How to fix it: Activated carbon filtration handles algae-derived taste compounds. If testing reveals barium or cadmium, a reverse osmosis system is needed.
Flat or Plastic Taste from Filtered Water
What it is: Reverse osmosis water tastes flat to many people because RO removes minerals including calcium and magnesium that contribute to natural water flavor. Some pitcher and inline filters have a plastic taste when new that dissipates after the first few uses.

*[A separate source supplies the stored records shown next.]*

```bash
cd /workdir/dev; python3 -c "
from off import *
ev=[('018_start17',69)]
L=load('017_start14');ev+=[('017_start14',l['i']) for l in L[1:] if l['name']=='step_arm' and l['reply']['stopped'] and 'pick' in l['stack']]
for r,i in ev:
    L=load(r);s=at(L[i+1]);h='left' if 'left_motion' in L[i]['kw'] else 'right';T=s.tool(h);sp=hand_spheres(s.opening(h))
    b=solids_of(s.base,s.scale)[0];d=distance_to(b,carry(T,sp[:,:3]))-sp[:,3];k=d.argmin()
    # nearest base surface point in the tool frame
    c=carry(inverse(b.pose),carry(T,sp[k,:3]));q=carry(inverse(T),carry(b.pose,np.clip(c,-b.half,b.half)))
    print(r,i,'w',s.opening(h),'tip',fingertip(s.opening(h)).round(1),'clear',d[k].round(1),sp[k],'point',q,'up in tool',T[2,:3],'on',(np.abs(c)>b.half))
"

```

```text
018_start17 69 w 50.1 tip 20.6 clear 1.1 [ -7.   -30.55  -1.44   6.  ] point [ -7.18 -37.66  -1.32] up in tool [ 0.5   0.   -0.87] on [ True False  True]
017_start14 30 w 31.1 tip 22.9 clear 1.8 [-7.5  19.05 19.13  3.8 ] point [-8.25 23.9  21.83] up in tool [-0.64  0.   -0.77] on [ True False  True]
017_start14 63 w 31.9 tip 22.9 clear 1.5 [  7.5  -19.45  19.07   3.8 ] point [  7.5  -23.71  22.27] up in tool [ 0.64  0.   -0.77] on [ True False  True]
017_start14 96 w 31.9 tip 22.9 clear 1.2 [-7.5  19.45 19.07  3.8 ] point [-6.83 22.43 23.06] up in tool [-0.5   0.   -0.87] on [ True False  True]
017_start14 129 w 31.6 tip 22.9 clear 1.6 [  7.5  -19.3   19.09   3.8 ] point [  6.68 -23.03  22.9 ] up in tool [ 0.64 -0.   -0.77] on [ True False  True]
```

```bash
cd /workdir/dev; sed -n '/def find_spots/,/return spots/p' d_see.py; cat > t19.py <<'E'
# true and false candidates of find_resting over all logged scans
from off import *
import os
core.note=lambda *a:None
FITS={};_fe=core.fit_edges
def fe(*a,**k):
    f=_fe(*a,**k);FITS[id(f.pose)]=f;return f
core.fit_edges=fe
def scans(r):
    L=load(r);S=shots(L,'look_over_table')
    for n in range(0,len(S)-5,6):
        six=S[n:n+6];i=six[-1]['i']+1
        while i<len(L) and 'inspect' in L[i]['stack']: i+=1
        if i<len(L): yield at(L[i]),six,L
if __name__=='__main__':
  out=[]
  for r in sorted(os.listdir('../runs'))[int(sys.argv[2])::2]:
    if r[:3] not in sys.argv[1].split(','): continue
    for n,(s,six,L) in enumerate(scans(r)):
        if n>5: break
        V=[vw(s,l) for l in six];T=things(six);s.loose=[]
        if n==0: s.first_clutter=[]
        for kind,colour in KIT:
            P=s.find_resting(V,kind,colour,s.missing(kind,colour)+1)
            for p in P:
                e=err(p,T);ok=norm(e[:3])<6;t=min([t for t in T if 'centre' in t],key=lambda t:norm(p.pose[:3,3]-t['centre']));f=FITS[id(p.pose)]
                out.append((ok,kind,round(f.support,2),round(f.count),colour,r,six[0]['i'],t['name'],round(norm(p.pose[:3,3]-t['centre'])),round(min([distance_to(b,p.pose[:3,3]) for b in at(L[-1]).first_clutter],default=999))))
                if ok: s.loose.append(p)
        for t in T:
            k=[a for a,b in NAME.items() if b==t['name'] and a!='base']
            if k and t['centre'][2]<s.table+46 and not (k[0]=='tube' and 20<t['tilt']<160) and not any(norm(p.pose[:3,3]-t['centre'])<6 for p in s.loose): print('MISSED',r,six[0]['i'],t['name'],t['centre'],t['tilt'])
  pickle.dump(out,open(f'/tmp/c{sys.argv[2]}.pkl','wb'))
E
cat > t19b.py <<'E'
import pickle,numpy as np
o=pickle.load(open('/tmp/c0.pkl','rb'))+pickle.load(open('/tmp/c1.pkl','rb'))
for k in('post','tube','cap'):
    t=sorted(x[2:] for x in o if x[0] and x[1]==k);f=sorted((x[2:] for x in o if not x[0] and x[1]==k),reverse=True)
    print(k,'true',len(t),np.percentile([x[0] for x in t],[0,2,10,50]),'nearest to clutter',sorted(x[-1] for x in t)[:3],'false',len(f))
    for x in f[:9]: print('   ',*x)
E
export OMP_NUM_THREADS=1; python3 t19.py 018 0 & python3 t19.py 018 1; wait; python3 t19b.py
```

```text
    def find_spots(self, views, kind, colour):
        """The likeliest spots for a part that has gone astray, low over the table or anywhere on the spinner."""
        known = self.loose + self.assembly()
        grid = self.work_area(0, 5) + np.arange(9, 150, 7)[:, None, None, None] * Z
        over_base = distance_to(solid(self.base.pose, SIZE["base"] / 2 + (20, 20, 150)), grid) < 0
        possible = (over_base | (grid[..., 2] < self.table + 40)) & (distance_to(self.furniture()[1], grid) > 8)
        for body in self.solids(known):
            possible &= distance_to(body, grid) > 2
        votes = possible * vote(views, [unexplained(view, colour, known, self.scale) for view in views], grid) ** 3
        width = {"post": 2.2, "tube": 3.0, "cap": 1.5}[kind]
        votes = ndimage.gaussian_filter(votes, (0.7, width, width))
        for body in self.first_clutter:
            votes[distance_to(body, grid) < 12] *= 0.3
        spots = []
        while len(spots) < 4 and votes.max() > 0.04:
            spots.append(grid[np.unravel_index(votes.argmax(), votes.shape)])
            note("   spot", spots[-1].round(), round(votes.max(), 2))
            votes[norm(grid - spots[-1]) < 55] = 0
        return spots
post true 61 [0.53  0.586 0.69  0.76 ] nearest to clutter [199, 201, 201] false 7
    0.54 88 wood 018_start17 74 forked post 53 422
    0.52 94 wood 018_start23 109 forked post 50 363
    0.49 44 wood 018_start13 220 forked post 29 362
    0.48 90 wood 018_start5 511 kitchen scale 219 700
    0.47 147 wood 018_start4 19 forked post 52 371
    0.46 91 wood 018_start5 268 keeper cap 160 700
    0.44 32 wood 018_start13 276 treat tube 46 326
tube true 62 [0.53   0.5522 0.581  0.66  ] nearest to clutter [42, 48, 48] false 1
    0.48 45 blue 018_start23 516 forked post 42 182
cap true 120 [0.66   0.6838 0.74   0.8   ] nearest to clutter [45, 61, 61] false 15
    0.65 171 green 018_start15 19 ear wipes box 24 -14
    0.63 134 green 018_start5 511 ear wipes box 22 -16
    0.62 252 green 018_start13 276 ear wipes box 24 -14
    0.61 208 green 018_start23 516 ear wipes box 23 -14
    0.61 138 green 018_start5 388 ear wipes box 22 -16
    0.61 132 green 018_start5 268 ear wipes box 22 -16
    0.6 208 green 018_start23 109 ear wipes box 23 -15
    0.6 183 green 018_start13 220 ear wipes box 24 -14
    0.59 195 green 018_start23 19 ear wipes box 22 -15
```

How to fix it: For RO water, choose a system with a remineralization stage (like iSpring RCC7AK) that adds minerals back after filtration. For plastic taste from a new filter, flush the recommended amount of water through the filter before drinking — most cartridges need one to two gallons of initial flushing.
When to Test Your Water
Do not just filter and hope if the taste change is sudden, severe, or accompanied by other symptoms (cloudy water, unusual color, or gastrointestinal illness). These are signs of potential contamination that warrants immediate water testing. Contact your water utility if you are on city water, or order a certified lab test if you are on a well.
Bottom Line
Most funny water tastes have identifiable causes and practical solutions. Chlorine taste needs carbon filtration. Metallic taste needs iron filtration or pipe flushing. Sulfur smell needs an oxidation filter or anode rod replacement. Earthy taste needs carbon filtration. Persistent, unexplained taste changes always warrant a water test before treating.